Toutes les familles ont leurs traditions. Dans la mienne, c’est le pisco sour. Aucune fête, aucun anniversaire, aucun enterrement ne peut être réussi sans pisco sour. Alors que les familles de mes amis à Paris buvaient du Bordeaux, nous buvions ce « truc étrange ». Le matin de tout événement, mon père commençait par aller acheter une bouteille de pisco neuve – ce qui signifiait régaler de ses exploits les vendeuses de chez Hediard, l’un des seuls endroits qui en vendait à Paris. Il allait ensuite chercher ses citrons verts. Sortait le vieux shaker du placard. Et se mettait au travail. Il coupait les citrons en fines lunes avec un couteau très dangereux, mêlait la très précise dose de pisco et le blanc d’œuf battu dans le shaker, y déversait ensuite des barils de sucre, amenant la tension à son maximum au moment de secouer. Pour un invité étranger, l’effet était saisissant. L’illustration parfaite de Teller préparant sa bombe H. Quand tout était prêt, (et que la cuisine avait été bien saccagée), il émergeait dans le salon et versait le pisco à égale quantité dans des petits verres spécialement réservés à cet effet. Suivait un silence. L’ambiance pouvait chuter sous zéro si le pisco était raté.

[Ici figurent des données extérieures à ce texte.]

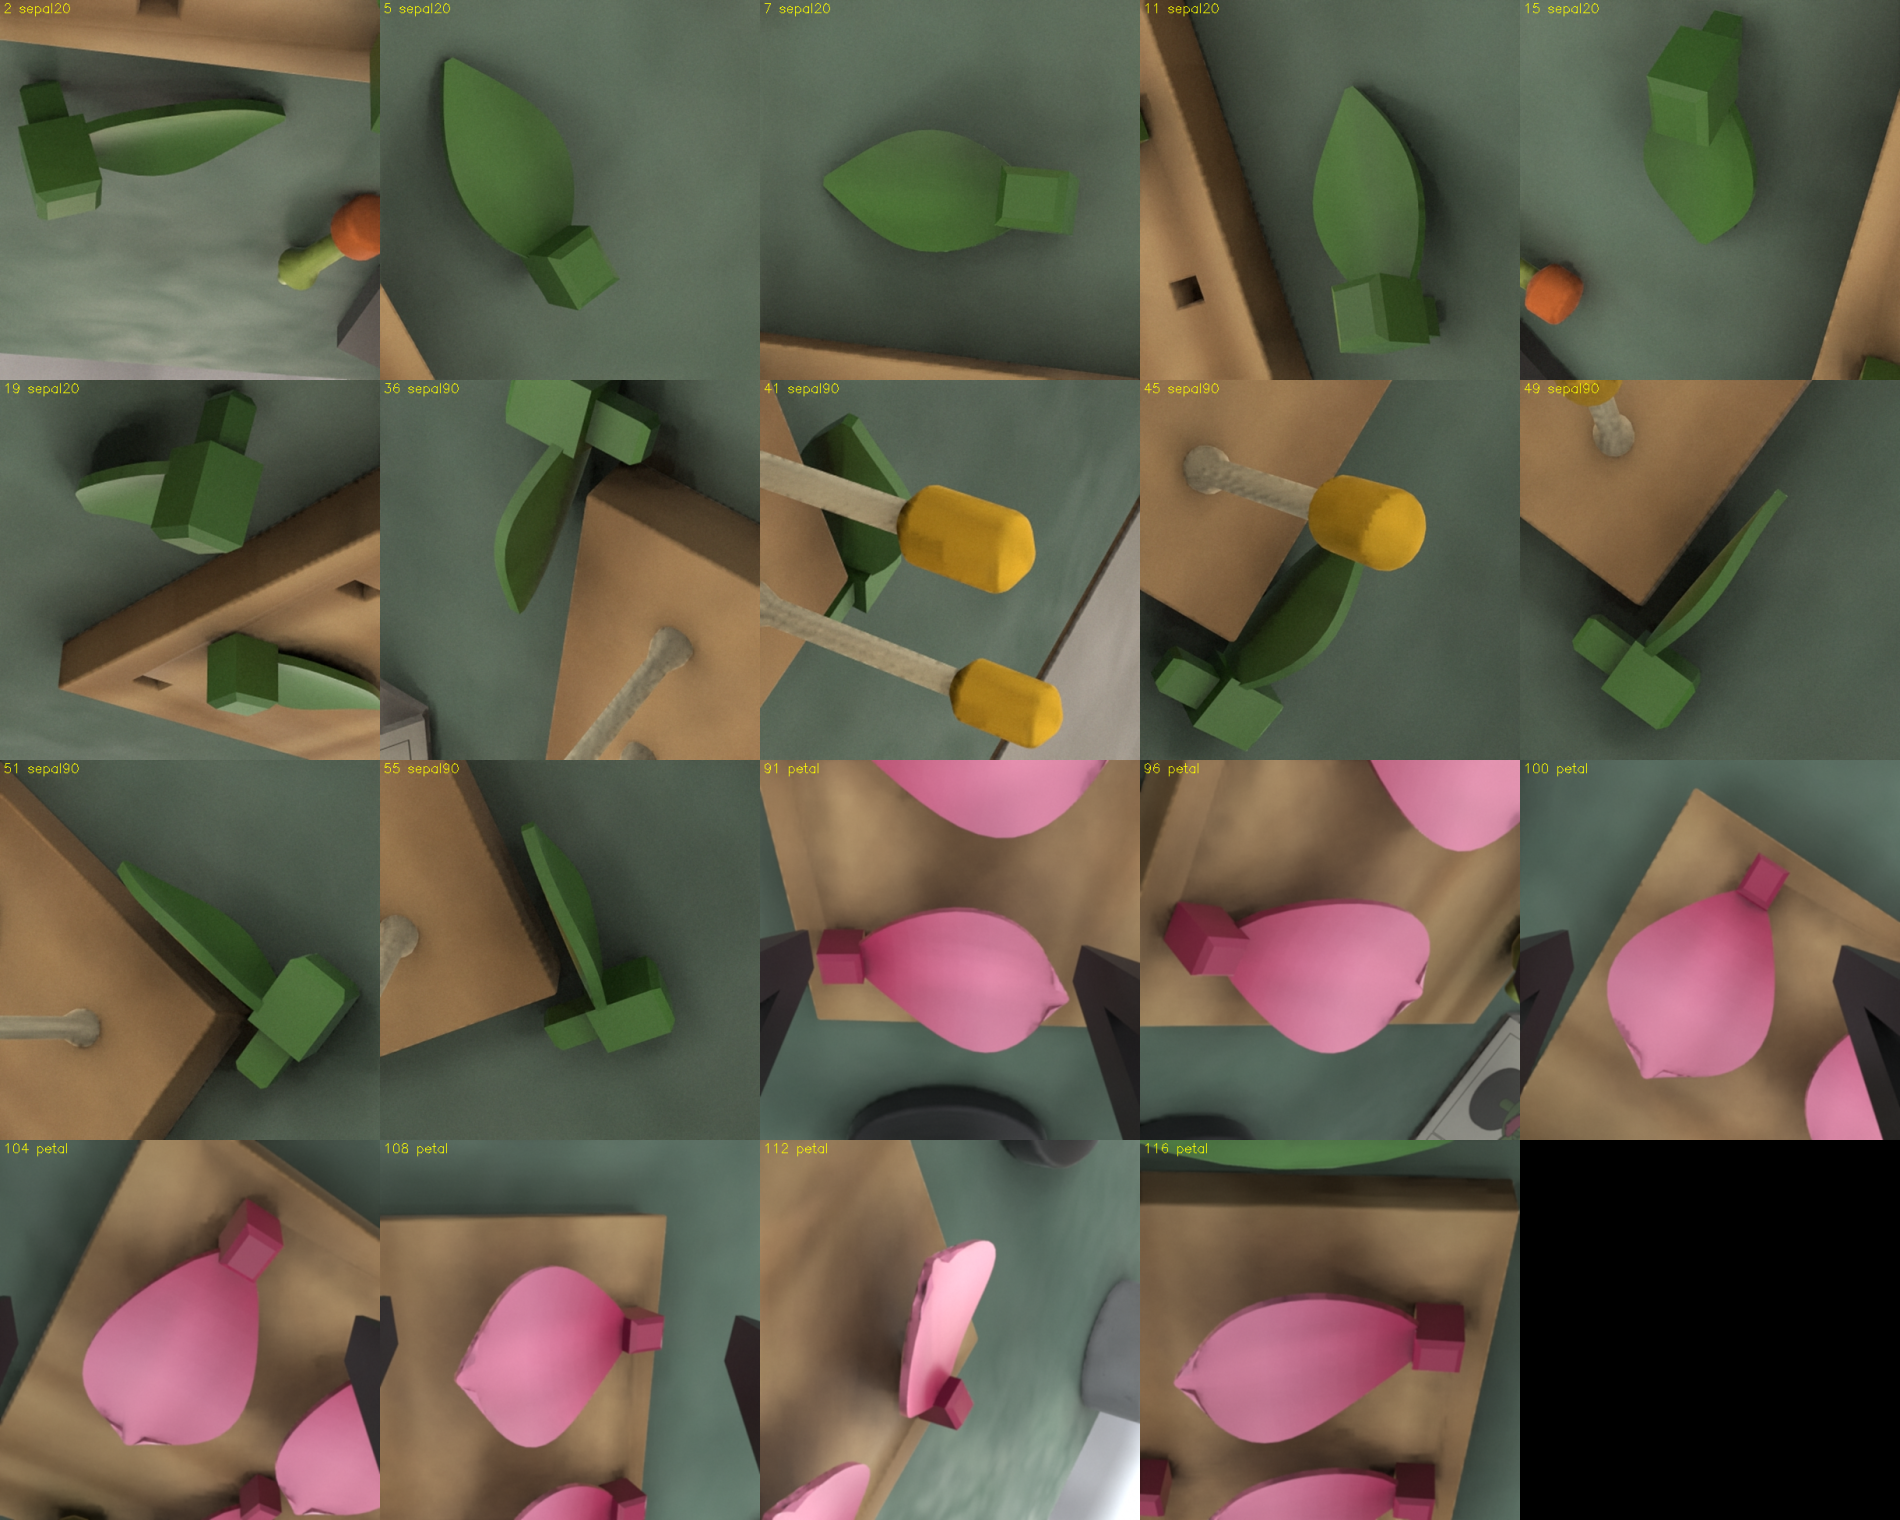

Sinon, on passait une de ces soirées drôles, bizarres, tendres, hystériques, et il me fallait quatre Advil pour faire passer mon mal de tête le lendemain.
Pour une personne :
10 cl de pisco,
3cl de jus de citrons verts,
1cl de sirop de sucre (ou sucre à volonté),
I blanc d’œufs,
Quelques gouttes d’angoustura bitters.